On August 16, 1961, the first sale of property was finalized in an expansive urban renewal project for Suffolk Square, now part of the larger Faulkner neighborhood of Malden. The area was home to a community of immigrant and low-income residents, predominantly Jewish families. In the coming years, much of the region was destroyed. 

“The experience living right near and actually being part of the Suffolk Square area was very, very significant,” said Zalk, who spent her childhood in the Jewish neighborhood. “Suffolk Square was, in the old term, a shtetl, but it was not only Jewish people. It was a very cohesive community of immigrants from all different ethnic groups. Everybody got along, everybody was really connected down in that area.” 

An old photo of Linda and Alan Zalk getting married in a typical Jewish ceremony under an arch of flowers. Men are wearing yarmulkes.
Linda and Allan Zalk on their wedding day in 1962. (Photo courtesy of Linda Zalk)

With the intersection between Cross and Bryant Streets as its epicenter, Suffolk Square was a self-sufficient community of family businesses and local commerce. “There was a major connection with [economics], socialization, education… as well as an everyday experience,” said Zalk. She remembers running errands to pick up the English and Yiddish newspaper for her grandfather and a loaf of bread for the family downtown. 
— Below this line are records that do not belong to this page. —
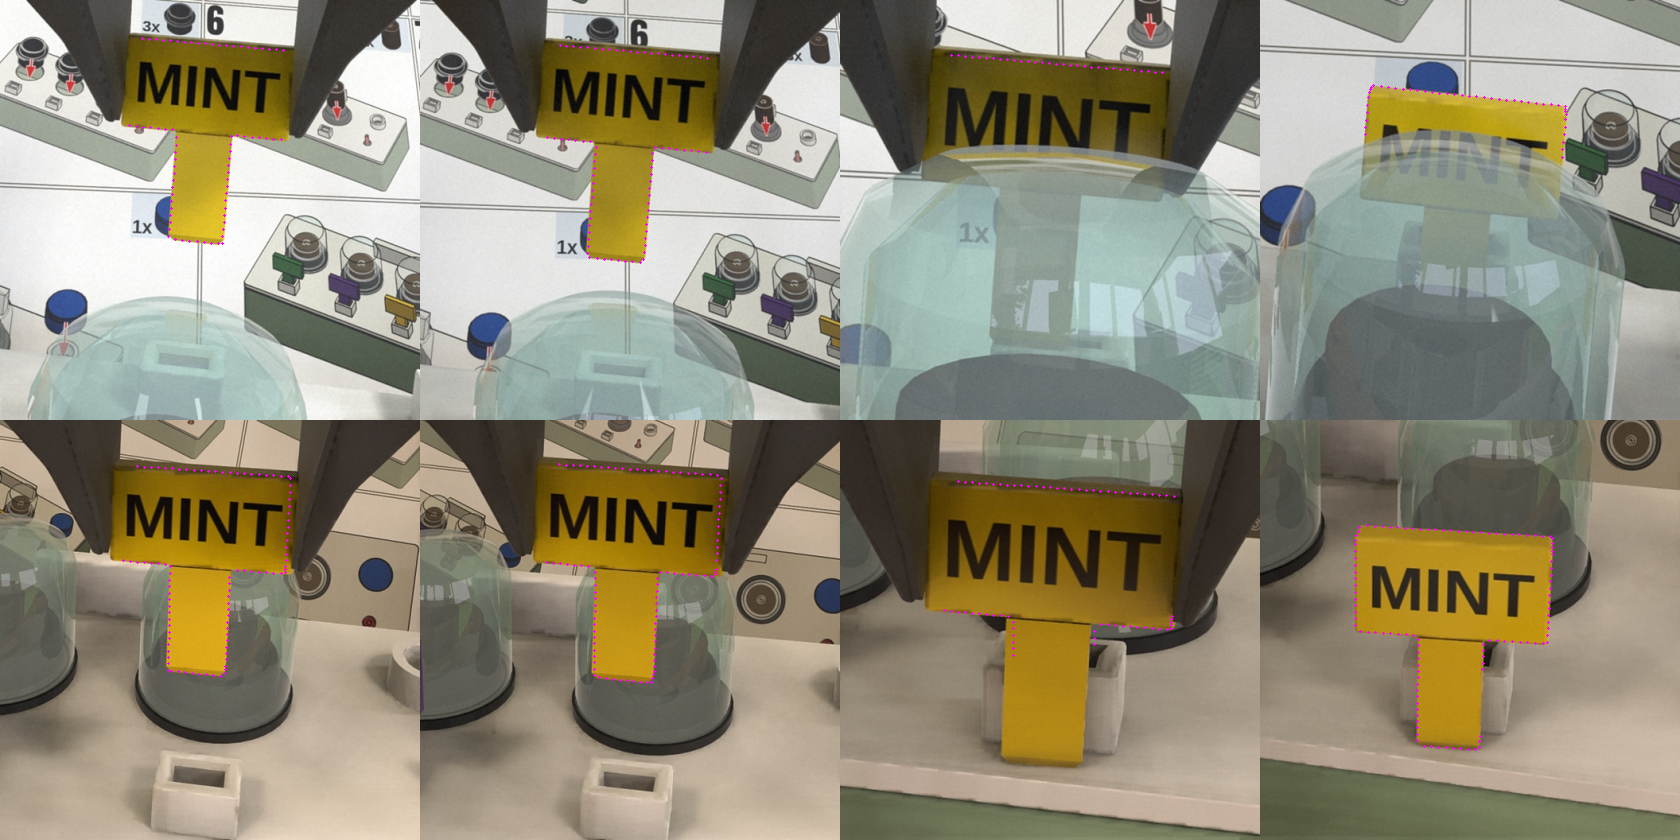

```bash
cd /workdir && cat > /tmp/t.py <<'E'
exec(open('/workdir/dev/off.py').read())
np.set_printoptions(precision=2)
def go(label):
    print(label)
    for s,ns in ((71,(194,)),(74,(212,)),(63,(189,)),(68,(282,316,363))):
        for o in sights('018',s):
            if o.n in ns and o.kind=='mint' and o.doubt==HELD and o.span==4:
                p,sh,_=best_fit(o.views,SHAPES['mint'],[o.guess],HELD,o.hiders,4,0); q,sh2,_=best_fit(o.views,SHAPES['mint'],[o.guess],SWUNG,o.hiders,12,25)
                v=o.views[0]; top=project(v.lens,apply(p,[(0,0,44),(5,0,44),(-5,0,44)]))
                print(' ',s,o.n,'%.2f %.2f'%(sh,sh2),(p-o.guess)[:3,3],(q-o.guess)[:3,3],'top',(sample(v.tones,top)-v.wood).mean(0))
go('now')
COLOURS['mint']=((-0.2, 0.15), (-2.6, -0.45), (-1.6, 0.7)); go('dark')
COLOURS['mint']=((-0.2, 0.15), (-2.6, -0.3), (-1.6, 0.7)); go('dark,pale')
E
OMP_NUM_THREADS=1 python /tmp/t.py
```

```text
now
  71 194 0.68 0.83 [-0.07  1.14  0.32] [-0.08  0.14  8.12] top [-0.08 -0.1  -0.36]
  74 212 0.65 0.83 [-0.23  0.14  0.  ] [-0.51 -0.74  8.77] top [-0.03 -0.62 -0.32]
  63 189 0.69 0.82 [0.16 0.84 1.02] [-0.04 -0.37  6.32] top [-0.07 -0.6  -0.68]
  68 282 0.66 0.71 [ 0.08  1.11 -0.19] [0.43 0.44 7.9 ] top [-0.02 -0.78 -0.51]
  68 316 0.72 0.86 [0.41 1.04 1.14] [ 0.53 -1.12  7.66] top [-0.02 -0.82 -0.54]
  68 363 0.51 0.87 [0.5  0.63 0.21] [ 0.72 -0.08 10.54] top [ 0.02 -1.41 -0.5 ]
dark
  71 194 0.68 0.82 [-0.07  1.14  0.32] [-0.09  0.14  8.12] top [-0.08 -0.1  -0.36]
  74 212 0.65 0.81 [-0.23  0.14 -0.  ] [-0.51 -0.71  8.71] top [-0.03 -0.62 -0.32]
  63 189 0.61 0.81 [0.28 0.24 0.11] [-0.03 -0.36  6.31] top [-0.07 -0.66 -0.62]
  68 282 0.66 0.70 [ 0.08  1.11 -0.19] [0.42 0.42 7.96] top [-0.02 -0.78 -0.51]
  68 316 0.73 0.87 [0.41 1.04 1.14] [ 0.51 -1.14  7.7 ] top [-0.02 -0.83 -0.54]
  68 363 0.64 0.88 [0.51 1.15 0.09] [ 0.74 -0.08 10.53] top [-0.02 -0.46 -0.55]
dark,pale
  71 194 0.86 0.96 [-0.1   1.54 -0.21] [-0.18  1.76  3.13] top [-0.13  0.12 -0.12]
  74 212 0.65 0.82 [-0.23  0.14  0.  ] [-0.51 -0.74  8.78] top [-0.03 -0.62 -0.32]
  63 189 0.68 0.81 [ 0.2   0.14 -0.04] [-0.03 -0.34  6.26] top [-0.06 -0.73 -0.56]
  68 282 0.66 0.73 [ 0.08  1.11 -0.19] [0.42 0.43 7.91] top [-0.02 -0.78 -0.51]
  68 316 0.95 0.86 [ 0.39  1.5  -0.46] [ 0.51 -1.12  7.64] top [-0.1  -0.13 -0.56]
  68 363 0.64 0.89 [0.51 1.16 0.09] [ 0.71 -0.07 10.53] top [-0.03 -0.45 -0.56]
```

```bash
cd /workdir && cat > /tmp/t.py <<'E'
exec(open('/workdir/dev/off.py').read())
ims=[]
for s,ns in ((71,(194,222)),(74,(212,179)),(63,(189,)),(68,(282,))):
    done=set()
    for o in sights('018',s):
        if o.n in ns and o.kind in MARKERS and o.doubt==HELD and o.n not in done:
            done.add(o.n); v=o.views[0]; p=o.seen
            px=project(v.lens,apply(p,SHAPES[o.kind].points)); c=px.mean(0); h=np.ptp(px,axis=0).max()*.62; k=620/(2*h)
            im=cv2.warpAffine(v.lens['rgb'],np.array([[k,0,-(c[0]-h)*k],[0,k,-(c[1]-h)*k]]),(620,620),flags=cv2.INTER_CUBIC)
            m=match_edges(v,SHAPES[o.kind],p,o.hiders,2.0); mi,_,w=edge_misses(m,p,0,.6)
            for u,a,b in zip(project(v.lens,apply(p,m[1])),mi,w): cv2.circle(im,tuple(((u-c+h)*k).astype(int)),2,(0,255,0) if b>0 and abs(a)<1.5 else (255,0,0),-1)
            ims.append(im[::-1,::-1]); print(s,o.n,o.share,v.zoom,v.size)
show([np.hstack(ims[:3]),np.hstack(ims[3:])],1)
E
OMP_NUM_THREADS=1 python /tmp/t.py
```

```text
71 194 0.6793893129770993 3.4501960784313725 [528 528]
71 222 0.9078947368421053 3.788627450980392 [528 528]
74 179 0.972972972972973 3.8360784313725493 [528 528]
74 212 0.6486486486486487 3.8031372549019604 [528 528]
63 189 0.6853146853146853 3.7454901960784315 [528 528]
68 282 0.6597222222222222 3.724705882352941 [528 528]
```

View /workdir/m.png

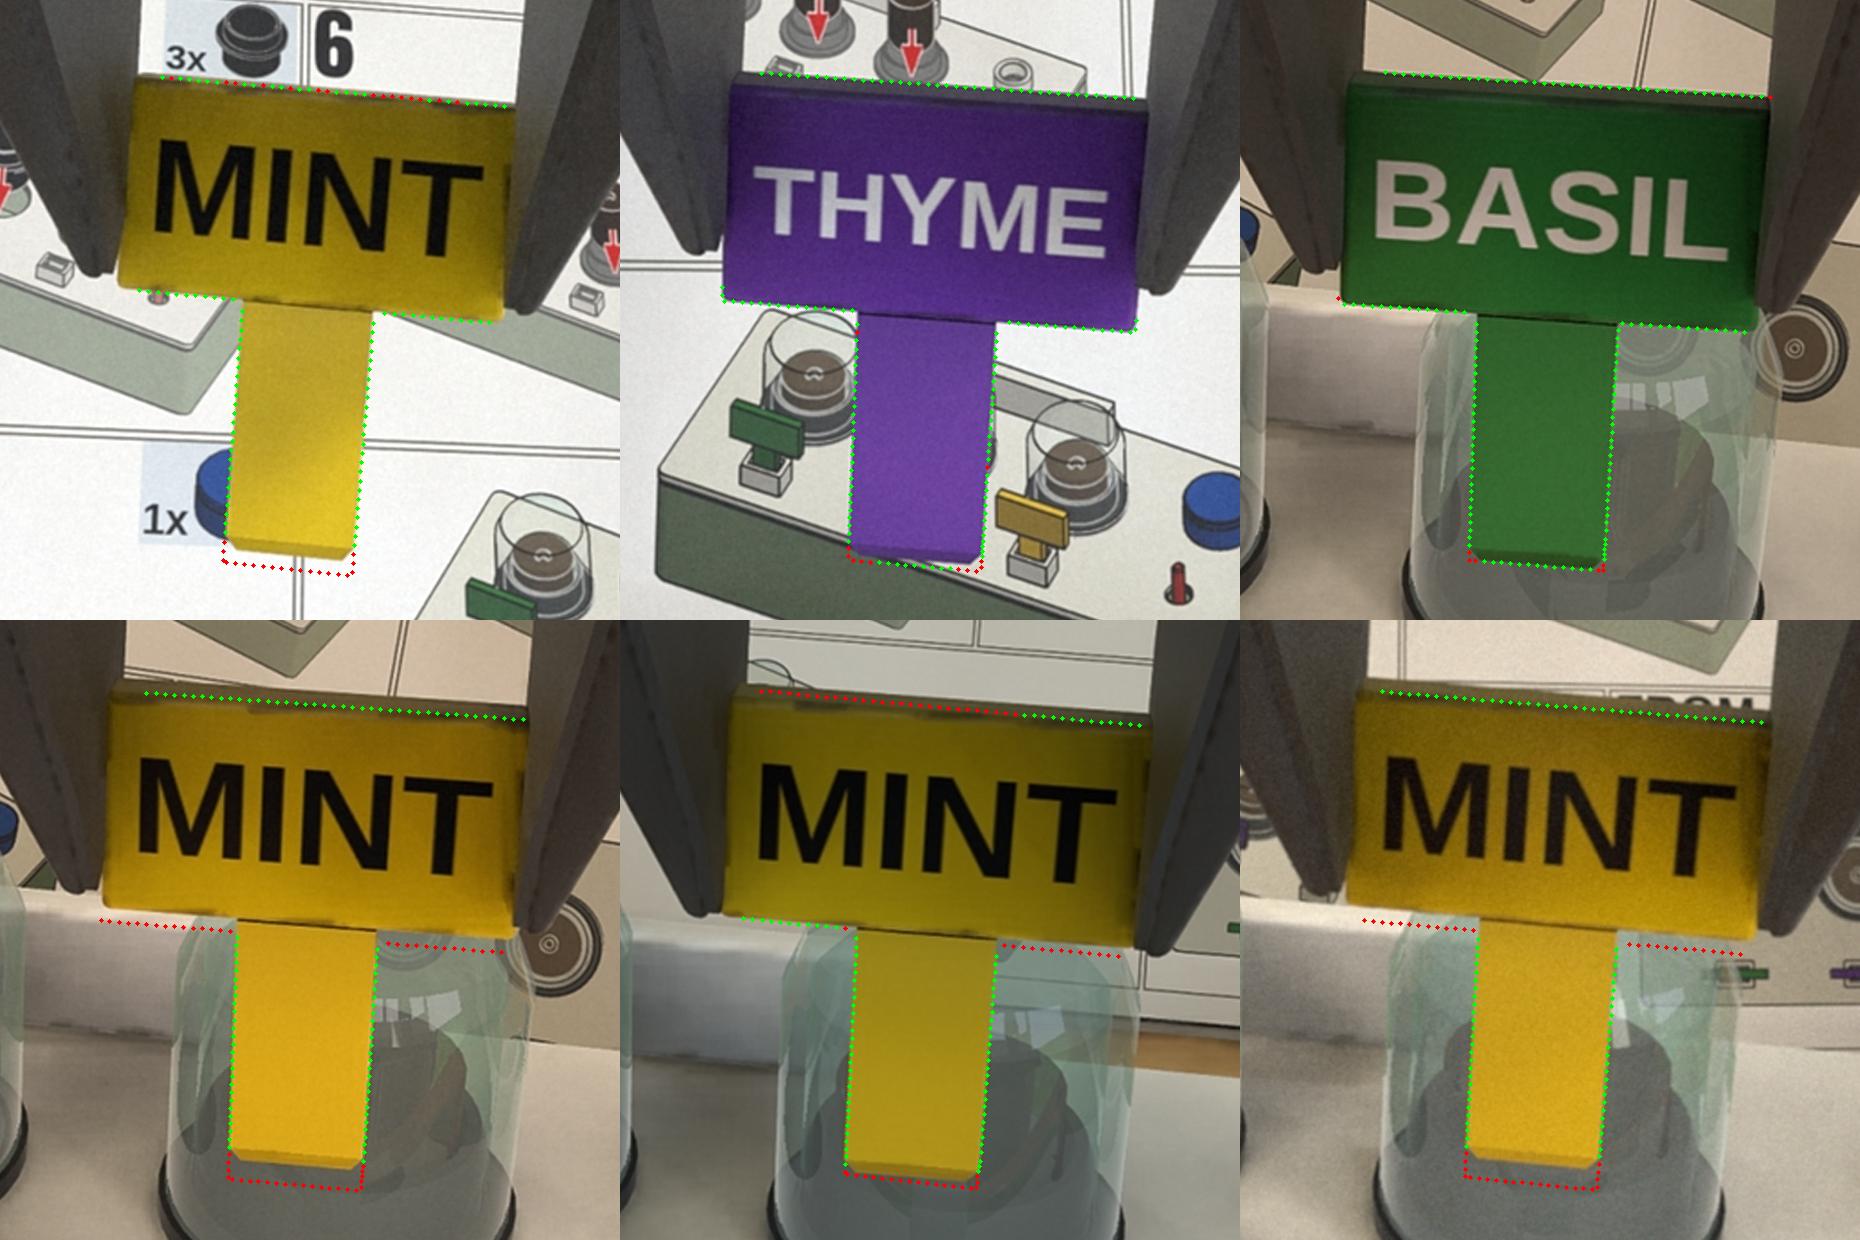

“First it would be the drugstore and you’d stop in and either get a newspaper or get some candy and meet everybody,” Zalk said. “Then there would be the fruit and vegetable stall. You keep going and there’s the haberdashery. Then you’d cross the street and you’d see the gas station where my father would go all the time.”

Zalk recalls being comfortable walking from her two-family house through the bustling intersections on her way to Lincoln Junior High School. Her father, who owned a floor waxing company, worked in an office she passed on her way home. 

An old photo (yellowed) of a stark school building. One old style car (1950s?0 is partially seen parked on curb.
Lincoln Junior High School, which Zalk and many local children attended. (Photo courtesy of Linda Zalk)

Children in the area grew up going to school close to home, and their classmates became lifelong friends. Their parents worked nearby, managing family businesses and building a network of local relationships. The people of Suffolk Square sustained each other, and they maintained those connections even after the beloved neighborhood was destroyed. 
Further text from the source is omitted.